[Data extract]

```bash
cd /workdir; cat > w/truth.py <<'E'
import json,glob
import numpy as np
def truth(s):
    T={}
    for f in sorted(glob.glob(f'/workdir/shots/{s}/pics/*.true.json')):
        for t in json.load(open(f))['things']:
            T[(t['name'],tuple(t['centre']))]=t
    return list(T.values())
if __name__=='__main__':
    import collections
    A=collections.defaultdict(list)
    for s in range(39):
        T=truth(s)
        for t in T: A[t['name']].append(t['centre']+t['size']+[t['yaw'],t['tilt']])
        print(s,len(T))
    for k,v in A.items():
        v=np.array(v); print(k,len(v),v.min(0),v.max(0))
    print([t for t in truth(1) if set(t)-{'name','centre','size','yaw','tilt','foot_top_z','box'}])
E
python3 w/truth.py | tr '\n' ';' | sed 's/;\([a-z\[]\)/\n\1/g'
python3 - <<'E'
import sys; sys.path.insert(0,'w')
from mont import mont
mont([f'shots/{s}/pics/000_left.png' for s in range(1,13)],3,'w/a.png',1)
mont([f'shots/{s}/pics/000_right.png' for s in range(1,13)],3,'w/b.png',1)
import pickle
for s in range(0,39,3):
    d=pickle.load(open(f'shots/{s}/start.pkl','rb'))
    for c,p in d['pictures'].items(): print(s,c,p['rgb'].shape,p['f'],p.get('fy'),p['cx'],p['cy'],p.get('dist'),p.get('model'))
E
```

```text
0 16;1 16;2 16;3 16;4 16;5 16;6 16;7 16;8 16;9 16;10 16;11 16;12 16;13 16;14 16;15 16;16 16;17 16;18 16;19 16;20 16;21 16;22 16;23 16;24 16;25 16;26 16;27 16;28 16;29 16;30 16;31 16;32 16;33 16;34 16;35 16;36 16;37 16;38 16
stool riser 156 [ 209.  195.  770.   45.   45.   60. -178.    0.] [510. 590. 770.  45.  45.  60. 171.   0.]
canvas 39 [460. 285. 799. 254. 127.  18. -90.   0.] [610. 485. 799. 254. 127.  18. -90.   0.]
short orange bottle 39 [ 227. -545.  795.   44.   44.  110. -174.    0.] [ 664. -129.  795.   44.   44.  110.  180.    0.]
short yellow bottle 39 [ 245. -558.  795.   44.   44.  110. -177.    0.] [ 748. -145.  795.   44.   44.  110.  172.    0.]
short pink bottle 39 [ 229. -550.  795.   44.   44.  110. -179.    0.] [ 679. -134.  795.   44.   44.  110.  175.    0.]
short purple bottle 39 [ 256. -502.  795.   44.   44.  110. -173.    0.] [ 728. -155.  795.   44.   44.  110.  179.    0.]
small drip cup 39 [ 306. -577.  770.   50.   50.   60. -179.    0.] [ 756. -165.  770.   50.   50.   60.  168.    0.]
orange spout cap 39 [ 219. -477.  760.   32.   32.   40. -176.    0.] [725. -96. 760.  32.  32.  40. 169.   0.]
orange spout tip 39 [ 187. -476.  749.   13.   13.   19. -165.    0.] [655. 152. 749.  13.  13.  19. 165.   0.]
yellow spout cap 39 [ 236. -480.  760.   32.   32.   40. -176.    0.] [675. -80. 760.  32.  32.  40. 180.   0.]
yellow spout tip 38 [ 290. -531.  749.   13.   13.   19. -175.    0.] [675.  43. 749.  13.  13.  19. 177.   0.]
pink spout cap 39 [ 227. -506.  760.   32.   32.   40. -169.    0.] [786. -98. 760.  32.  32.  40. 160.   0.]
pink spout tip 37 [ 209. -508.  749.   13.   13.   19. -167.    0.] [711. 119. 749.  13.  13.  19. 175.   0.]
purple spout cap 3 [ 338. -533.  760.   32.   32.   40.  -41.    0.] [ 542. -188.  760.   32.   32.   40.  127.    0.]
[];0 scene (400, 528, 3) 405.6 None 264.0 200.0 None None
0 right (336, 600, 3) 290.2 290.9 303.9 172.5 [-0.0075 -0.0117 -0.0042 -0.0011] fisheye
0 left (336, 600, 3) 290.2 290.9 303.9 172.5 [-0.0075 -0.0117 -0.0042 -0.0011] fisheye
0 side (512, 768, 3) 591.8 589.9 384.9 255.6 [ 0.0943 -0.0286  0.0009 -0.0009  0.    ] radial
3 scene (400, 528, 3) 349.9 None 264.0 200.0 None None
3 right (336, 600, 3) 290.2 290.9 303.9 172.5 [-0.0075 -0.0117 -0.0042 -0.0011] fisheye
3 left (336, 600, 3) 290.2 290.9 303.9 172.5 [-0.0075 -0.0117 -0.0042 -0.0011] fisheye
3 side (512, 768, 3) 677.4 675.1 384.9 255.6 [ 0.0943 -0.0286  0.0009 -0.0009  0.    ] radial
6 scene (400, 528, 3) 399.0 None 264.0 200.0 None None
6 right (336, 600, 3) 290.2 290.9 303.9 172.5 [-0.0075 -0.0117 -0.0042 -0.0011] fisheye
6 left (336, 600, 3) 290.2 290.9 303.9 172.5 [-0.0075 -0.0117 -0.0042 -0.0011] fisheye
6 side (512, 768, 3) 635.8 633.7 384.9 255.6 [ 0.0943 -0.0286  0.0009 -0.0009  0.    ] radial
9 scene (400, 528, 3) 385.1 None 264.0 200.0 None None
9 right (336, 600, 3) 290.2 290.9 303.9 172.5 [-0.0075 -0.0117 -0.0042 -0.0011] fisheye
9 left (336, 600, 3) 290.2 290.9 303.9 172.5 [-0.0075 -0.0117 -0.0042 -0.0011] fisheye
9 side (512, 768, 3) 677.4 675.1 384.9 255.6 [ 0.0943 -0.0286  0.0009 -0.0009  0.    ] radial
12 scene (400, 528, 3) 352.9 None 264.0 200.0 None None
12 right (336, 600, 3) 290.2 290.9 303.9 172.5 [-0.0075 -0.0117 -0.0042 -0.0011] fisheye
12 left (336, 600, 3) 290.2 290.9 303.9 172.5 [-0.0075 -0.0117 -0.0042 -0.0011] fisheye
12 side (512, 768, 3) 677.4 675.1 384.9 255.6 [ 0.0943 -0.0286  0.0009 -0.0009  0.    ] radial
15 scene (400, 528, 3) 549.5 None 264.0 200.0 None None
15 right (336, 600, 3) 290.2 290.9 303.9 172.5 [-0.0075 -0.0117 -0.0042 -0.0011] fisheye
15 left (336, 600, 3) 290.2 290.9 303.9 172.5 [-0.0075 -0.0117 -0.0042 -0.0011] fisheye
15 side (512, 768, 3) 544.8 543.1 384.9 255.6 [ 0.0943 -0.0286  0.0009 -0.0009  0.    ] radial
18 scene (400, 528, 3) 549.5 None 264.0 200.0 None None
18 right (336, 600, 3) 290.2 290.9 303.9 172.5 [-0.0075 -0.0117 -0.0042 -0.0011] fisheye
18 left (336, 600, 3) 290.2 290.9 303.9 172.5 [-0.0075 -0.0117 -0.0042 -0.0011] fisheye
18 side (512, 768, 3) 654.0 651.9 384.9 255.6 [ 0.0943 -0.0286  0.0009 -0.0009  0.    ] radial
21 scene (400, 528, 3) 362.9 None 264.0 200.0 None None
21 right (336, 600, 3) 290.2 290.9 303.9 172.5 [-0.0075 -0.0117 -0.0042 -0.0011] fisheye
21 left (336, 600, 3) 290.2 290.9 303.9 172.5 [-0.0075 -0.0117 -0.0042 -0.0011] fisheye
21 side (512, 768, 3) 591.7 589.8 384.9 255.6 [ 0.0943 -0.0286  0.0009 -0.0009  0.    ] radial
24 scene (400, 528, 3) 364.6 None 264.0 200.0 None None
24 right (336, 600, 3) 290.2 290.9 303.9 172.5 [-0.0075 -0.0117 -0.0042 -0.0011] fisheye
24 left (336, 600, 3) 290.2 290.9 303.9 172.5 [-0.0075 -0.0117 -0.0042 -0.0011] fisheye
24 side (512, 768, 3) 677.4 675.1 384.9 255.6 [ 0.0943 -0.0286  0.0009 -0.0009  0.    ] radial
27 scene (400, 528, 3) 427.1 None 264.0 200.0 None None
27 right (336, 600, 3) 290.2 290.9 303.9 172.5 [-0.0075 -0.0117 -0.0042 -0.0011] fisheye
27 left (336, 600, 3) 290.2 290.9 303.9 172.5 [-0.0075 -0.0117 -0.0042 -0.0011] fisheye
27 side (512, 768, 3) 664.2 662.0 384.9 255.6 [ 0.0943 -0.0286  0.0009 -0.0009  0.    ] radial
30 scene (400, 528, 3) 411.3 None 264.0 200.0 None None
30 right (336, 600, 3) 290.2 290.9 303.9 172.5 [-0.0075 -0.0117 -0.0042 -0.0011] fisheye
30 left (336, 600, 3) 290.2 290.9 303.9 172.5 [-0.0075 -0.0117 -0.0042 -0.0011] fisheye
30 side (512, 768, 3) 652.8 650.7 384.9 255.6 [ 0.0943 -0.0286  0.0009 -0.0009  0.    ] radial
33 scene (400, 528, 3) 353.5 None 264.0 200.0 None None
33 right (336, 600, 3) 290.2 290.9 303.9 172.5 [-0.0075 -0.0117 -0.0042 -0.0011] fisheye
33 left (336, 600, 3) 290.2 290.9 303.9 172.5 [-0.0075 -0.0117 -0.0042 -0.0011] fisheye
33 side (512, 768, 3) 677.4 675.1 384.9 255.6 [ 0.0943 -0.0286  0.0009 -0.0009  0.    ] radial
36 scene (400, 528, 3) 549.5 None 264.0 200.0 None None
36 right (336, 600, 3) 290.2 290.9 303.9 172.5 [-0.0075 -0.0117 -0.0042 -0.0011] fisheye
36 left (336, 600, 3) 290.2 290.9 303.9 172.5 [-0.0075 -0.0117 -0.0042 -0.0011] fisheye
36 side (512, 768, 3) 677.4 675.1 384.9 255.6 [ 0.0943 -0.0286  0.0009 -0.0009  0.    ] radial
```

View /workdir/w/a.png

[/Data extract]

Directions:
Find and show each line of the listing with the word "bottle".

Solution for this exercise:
short orange bottle 39 [ 227. -545.  795.   44.   44.  110. -174.    0.] [ 664. -129.  795.   44.   44.  110.  180.    0.]
short yellow bottle 39 [ 245. -558.  795.   44.   44.  110. -177.    0.] [ 748. -145.  795.   44.   44.  110.  172.    0.]
short pink bottle 39 [ 229. -550.  795.   44.   44.  110. -179.    0.] [ 679. -134.  795.   44.   44.  110.  175.    0.]
short purple bottle 39 [ 256. -502.  795.   44.   44.  110. -173.    0.] [ 728. -155.  795.   44.   44.  110.  179.    0.]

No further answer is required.